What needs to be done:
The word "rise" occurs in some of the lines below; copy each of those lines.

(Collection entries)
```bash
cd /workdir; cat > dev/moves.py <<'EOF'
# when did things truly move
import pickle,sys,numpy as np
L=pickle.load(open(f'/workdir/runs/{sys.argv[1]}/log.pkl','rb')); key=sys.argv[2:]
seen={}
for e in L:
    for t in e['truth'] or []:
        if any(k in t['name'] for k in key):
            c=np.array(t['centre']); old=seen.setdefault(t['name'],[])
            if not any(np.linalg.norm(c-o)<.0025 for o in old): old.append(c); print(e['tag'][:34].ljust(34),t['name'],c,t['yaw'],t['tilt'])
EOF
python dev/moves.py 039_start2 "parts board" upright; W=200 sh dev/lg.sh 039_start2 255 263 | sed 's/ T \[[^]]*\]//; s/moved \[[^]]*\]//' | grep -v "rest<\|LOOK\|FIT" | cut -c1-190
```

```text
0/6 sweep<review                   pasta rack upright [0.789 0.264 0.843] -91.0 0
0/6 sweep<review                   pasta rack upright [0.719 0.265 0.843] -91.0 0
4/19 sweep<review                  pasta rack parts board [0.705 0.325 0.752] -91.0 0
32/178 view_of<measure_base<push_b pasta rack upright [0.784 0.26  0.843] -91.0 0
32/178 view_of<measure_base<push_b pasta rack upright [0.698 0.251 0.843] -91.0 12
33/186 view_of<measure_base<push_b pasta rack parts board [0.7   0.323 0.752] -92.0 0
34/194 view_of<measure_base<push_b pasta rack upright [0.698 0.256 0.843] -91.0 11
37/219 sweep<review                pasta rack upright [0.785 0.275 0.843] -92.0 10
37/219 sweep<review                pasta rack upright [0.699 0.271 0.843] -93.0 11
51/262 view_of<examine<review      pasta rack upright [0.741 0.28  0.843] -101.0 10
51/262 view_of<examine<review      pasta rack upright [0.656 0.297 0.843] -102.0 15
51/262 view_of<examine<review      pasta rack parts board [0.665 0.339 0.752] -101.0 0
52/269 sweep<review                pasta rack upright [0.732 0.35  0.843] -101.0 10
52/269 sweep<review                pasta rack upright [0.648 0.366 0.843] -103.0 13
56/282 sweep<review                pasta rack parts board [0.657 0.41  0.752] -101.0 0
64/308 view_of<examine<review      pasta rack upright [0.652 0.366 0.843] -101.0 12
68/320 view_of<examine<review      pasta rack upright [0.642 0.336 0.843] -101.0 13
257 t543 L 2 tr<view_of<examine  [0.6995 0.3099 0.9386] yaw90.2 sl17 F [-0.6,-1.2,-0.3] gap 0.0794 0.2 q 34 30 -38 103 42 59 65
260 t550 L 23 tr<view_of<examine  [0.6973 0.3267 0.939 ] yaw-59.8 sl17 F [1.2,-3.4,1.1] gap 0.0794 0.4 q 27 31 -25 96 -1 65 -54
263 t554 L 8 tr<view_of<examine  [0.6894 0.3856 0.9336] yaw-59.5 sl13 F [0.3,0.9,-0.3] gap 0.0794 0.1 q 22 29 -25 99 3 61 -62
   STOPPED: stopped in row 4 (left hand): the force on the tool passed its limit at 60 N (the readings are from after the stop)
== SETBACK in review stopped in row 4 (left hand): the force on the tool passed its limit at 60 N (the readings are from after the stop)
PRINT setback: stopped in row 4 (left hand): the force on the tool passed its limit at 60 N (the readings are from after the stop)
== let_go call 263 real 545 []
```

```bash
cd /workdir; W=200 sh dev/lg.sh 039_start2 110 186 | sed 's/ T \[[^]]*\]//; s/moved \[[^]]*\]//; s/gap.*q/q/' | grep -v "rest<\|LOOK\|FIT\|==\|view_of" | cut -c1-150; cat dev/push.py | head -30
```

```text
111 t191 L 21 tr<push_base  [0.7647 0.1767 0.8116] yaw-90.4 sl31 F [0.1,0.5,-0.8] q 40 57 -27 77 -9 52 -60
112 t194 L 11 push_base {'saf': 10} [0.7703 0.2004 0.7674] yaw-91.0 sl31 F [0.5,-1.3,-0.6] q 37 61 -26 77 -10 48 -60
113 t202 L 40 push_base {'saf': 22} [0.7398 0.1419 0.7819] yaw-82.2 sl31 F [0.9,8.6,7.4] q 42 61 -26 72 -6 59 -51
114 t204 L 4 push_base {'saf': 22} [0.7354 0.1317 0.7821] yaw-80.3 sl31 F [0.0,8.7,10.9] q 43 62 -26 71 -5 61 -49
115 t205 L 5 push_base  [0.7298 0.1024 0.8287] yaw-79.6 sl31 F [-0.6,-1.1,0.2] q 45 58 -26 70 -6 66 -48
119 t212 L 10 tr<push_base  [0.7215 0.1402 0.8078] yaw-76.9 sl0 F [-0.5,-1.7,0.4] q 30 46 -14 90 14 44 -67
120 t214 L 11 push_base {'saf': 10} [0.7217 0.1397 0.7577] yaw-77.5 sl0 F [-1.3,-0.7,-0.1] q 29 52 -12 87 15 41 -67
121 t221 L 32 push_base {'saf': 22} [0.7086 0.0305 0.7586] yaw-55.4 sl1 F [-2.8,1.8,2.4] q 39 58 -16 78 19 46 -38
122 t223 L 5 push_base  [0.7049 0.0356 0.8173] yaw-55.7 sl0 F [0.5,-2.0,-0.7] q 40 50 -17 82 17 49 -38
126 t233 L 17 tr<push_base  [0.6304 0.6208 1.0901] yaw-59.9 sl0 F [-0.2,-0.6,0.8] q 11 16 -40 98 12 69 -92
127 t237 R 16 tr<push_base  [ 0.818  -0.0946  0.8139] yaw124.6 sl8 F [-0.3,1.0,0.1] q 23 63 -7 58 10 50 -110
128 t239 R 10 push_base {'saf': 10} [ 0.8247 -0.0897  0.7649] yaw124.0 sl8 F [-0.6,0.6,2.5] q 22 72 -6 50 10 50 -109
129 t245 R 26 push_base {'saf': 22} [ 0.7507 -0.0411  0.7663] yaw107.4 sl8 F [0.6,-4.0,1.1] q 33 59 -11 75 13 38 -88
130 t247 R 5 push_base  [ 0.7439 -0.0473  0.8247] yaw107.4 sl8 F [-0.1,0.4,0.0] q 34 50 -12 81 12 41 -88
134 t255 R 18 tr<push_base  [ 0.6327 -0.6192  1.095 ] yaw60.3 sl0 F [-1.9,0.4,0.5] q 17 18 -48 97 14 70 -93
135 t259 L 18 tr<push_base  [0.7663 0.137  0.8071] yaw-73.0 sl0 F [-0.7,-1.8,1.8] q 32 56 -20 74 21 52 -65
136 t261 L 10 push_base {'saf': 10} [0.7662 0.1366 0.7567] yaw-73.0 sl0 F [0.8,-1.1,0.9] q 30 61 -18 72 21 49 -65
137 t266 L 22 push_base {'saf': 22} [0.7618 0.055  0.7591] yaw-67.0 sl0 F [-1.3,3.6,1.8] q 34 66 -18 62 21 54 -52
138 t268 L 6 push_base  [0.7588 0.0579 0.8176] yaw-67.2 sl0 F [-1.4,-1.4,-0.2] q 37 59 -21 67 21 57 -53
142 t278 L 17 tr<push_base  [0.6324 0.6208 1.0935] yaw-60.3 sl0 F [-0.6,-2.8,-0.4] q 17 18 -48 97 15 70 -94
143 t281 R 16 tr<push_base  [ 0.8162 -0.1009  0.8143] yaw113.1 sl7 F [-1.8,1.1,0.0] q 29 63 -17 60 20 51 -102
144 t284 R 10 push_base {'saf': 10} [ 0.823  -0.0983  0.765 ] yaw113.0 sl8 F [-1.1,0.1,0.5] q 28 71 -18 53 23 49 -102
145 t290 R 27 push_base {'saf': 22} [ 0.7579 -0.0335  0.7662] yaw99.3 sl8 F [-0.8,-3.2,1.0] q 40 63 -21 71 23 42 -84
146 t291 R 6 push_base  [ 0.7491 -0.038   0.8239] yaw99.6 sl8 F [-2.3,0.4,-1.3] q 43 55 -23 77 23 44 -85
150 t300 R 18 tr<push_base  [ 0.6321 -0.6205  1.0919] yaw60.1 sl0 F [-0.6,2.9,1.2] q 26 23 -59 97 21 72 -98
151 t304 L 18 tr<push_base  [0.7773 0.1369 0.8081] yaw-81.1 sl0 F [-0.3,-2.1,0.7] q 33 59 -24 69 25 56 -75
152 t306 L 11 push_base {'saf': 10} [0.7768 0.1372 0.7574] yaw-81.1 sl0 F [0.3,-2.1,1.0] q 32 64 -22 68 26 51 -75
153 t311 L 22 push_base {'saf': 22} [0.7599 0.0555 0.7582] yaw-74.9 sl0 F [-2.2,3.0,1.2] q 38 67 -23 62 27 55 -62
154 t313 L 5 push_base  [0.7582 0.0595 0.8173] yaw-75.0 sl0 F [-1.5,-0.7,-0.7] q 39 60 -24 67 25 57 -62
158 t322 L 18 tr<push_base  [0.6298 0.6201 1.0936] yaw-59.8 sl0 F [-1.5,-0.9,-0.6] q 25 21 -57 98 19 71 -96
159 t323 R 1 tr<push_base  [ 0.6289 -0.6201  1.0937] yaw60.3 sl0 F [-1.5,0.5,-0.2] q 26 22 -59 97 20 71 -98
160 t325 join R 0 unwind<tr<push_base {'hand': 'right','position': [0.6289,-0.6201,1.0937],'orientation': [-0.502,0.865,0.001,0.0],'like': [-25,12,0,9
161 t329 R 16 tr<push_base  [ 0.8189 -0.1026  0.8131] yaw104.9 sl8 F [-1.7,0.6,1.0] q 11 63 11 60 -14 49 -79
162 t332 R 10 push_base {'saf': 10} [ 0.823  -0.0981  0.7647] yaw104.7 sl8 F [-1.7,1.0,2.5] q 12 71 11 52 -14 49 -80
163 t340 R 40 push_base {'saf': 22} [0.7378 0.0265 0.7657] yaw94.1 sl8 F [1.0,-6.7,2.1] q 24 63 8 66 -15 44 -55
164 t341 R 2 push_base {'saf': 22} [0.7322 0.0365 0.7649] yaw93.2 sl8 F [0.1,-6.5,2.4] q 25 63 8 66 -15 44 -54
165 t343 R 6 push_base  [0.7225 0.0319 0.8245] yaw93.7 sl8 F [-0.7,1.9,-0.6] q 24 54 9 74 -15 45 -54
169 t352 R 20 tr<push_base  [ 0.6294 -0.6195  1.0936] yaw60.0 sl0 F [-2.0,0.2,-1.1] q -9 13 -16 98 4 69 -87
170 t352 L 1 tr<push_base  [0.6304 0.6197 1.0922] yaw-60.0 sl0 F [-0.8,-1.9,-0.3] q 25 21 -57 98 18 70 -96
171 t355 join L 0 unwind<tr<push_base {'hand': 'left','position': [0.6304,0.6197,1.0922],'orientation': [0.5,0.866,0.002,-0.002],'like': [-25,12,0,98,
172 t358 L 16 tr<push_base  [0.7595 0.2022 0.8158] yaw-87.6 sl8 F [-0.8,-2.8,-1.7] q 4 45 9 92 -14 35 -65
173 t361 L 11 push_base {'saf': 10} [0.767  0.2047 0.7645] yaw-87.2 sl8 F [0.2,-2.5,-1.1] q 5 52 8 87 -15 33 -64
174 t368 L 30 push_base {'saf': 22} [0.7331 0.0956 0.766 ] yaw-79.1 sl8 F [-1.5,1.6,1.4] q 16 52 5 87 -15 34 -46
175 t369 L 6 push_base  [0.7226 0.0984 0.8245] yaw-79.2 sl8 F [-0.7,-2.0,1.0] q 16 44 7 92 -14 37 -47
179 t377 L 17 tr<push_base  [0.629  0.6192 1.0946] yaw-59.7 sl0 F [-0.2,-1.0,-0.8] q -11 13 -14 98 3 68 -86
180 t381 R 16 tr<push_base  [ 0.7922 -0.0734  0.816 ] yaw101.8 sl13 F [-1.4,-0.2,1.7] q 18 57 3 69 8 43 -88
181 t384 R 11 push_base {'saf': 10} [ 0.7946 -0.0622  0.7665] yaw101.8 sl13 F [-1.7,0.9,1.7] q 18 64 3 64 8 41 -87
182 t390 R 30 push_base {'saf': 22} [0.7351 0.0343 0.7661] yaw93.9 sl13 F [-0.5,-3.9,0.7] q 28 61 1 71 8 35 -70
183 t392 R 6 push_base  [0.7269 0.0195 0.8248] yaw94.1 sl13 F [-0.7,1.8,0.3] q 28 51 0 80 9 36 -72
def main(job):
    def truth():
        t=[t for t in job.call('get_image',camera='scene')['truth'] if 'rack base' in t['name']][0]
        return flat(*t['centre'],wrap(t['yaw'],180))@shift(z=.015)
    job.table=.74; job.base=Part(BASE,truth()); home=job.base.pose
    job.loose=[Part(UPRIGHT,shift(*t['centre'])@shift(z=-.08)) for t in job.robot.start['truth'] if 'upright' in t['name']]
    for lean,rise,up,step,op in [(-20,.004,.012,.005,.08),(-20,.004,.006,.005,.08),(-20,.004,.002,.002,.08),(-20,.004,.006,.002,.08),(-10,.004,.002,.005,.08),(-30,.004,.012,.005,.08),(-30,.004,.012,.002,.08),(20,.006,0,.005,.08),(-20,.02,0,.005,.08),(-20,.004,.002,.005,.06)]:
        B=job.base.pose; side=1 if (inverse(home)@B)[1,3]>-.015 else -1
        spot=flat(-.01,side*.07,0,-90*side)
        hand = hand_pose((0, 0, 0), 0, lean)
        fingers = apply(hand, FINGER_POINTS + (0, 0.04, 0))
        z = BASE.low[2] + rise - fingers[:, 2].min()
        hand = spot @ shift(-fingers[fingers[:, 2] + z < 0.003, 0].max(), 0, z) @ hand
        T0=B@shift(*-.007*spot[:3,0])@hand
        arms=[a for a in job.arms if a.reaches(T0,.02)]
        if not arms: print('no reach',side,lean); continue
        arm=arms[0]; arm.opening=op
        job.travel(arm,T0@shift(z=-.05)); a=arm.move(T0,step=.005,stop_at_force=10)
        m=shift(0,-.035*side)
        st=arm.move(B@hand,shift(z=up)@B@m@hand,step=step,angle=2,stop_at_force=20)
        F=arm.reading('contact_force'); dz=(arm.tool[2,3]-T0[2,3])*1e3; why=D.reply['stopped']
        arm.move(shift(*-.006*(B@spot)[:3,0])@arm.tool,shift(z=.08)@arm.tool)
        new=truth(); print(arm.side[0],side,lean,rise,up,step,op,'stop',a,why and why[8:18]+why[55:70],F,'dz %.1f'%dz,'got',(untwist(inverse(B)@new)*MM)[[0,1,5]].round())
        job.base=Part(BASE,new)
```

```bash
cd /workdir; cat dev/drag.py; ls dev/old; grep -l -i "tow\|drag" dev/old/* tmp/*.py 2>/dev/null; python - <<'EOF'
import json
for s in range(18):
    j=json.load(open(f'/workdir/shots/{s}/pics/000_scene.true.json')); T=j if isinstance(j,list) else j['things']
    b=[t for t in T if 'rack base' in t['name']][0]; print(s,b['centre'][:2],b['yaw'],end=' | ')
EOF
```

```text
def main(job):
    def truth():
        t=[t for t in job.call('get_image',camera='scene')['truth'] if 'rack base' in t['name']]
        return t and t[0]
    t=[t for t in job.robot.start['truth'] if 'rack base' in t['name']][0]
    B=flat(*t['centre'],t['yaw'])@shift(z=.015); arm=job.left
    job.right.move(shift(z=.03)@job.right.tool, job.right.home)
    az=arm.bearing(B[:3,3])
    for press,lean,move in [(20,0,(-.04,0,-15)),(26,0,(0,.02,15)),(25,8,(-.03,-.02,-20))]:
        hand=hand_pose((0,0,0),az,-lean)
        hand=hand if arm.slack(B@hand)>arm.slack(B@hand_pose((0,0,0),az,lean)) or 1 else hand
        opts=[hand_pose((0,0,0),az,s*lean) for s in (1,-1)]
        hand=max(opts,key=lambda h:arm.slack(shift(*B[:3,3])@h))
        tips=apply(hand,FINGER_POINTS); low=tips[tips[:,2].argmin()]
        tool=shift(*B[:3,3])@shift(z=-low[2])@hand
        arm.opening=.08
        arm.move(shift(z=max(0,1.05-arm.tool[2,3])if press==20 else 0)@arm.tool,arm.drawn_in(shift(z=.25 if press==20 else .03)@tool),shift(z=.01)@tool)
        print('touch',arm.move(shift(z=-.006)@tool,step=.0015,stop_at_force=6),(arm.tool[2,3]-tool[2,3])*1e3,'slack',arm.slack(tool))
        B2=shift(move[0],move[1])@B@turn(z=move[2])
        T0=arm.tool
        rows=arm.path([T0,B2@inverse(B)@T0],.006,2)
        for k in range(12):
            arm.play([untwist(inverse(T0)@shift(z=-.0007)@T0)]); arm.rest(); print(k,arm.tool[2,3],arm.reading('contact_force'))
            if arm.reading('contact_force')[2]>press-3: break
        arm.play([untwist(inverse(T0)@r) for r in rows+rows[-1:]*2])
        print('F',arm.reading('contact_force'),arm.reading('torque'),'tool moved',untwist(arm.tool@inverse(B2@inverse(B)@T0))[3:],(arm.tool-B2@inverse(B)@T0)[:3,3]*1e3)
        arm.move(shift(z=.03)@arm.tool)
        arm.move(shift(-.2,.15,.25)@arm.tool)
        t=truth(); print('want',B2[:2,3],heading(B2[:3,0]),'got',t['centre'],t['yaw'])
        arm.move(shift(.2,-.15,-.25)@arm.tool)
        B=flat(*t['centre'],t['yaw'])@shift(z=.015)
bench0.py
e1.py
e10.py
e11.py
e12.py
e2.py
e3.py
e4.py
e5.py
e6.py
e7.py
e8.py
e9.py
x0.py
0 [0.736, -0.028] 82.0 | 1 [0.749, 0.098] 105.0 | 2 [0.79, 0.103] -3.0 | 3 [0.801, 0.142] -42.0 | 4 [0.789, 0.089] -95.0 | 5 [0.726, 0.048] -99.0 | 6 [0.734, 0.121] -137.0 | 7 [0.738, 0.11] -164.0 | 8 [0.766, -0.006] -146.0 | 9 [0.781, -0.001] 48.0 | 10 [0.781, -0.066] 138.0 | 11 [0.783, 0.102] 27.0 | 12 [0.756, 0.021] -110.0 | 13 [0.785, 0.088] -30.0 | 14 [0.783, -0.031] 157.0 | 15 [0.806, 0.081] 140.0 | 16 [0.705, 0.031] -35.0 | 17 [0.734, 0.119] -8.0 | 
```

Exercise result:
    for lean,rise,up,step,op in [(-20,.004,.012,.005,.08),(-20,.004,.006,.005,.08),(-20,.004,.002,.002,.08),(-20,.004,.006,.002,.08),(-10,.004,.002,.005,.08),(-30,.004,.012,.005,.08),(-30,.004,.012,.002,.08),(20,.006,0,.005,.08),(-20,.02,0,.005,.08),(-20,.004,.002,.005,.06)]:
        z = BASE.low[2] + rise - fingers[:, 2].min()
        new=truth(); print(arm.side[0],side,lean,rise,up,step,op,'stop',a,why and why[8:18]+why[55:70],F,'dz %.1f'%dz,'got',(untwist(inverse(B)@new)*MM)[[0,1,5]].round())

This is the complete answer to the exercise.